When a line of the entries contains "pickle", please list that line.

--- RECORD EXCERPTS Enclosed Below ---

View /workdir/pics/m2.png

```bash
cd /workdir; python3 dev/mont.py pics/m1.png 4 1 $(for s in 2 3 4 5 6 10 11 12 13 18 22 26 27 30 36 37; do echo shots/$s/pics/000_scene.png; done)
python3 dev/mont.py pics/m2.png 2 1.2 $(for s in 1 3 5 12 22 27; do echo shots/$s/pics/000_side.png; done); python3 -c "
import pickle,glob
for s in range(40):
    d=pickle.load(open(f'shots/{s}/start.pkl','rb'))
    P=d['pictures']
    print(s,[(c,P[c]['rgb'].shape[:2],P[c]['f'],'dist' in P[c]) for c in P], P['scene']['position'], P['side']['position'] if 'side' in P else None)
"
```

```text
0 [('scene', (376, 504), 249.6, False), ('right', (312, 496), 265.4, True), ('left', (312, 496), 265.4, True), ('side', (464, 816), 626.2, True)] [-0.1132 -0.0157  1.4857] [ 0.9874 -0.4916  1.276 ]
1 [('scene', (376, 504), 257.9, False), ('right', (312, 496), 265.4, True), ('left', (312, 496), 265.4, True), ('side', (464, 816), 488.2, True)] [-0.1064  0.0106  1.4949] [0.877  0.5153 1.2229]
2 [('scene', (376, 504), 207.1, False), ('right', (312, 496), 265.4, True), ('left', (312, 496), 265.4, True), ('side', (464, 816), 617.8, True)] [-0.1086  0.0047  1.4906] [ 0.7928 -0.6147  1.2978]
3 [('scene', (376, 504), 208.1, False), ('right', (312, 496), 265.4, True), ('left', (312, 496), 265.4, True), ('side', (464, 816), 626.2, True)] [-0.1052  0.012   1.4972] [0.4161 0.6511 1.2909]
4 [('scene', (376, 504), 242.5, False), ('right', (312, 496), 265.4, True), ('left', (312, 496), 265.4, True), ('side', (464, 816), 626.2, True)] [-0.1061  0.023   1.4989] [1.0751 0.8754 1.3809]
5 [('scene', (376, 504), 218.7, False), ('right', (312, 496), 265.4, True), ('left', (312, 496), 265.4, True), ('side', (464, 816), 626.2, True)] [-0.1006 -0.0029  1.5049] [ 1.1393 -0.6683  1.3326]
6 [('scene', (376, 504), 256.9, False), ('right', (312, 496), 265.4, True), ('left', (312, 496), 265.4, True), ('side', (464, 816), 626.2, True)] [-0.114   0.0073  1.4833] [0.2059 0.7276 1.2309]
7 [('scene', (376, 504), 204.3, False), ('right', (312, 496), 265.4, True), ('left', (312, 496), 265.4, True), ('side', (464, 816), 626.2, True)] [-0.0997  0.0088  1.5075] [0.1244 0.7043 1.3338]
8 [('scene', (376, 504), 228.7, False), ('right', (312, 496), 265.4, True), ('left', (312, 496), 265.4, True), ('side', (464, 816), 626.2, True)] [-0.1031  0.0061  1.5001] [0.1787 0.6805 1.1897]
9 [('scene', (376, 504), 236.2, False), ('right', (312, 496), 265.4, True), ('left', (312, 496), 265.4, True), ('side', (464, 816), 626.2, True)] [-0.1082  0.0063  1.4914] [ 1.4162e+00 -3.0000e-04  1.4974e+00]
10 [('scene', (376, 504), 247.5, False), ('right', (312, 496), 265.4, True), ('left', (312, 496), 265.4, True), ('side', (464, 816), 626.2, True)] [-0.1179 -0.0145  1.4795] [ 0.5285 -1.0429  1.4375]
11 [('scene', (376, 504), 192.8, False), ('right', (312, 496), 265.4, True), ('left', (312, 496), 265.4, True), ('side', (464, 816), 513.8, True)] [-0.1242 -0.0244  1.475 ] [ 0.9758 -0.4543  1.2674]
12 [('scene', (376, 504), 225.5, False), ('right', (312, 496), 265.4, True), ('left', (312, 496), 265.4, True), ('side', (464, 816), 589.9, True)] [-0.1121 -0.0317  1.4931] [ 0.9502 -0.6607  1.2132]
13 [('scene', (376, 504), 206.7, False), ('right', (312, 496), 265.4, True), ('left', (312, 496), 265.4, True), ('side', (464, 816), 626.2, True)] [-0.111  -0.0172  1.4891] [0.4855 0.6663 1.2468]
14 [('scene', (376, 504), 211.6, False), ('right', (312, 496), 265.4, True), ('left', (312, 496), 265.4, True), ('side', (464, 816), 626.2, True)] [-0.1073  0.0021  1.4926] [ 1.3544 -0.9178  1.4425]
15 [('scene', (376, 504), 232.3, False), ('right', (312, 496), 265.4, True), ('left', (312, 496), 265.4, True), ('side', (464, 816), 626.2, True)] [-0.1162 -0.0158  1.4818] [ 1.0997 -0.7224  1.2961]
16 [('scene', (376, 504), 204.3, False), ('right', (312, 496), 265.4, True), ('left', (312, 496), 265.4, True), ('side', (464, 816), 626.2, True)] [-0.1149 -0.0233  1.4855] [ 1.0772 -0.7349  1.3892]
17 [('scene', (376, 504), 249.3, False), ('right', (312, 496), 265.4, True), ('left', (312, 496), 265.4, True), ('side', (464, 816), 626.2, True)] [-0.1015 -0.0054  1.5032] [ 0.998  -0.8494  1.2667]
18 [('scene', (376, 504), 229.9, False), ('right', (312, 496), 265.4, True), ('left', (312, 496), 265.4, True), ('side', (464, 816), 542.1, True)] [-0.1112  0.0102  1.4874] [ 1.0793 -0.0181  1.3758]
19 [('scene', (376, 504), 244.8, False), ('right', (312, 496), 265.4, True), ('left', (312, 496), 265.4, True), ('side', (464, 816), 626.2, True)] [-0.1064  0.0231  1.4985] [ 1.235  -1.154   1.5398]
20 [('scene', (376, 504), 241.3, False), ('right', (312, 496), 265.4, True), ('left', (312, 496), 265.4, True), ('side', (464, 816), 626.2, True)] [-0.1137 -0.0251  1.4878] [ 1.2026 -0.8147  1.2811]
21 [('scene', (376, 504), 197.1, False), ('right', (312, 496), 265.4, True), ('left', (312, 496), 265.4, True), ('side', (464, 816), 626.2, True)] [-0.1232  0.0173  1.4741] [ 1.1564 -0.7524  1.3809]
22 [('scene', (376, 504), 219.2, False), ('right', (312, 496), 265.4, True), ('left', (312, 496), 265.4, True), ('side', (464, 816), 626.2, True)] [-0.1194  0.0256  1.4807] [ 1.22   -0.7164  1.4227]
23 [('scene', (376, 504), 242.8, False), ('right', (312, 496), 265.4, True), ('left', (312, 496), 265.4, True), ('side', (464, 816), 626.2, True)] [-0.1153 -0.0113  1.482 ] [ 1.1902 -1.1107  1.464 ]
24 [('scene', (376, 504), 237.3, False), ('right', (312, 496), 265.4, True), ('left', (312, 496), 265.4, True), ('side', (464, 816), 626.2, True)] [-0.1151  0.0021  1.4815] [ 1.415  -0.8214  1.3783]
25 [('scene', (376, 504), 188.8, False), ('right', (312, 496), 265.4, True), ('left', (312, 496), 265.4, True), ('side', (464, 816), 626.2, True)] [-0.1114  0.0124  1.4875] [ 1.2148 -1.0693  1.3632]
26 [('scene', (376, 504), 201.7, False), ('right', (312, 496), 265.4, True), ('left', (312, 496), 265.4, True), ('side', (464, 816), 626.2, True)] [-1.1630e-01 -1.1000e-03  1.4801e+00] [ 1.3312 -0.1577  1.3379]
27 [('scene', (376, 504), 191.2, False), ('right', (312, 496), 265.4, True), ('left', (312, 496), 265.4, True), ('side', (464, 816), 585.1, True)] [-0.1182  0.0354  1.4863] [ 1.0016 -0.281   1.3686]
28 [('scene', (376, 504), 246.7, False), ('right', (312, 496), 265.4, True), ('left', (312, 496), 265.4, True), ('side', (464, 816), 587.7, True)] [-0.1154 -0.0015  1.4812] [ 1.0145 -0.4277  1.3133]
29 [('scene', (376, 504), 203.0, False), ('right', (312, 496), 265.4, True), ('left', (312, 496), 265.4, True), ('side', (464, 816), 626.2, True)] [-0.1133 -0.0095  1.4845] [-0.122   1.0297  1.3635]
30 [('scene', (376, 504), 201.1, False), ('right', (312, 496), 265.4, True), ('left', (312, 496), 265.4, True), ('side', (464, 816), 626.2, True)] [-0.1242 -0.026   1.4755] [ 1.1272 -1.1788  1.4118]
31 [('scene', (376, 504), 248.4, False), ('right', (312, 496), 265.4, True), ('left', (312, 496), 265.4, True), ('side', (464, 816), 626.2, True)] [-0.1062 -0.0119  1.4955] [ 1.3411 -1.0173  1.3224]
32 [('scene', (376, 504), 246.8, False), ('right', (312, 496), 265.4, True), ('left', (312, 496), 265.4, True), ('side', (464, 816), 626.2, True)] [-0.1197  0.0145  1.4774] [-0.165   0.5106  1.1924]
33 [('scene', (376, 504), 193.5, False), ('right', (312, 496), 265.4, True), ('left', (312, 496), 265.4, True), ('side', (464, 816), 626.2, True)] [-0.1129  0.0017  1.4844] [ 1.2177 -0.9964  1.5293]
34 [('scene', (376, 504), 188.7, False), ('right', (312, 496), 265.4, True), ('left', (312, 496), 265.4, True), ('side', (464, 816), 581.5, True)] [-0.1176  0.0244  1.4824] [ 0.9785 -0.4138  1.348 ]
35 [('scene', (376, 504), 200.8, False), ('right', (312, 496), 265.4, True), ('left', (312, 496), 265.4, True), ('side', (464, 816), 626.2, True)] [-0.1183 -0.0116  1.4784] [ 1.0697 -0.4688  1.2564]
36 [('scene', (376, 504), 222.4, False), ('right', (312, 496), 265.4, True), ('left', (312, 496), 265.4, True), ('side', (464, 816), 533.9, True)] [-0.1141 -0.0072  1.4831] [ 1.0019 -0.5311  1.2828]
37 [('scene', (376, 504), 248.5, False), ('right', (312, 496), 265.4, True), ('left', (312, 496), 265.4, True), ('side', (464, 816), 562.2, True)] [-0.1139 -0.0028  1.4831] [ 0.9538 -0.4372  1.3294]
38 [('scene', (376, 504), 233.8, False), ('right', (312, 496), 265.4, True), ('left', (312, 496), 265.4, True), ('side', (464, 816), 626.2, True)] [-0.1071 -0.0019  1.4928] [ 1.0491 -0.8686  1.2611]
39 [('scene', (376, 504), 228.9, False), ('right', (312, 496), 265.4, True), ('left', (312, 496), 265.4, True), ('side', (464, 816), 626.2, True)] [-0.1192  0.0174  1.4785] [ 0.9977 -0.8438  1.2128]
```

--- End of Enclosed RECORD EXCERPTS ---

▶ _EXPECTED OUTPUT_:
import pickle,glob
    d=pickle.load(open(f'shots/{s}/start.pkl','rb'))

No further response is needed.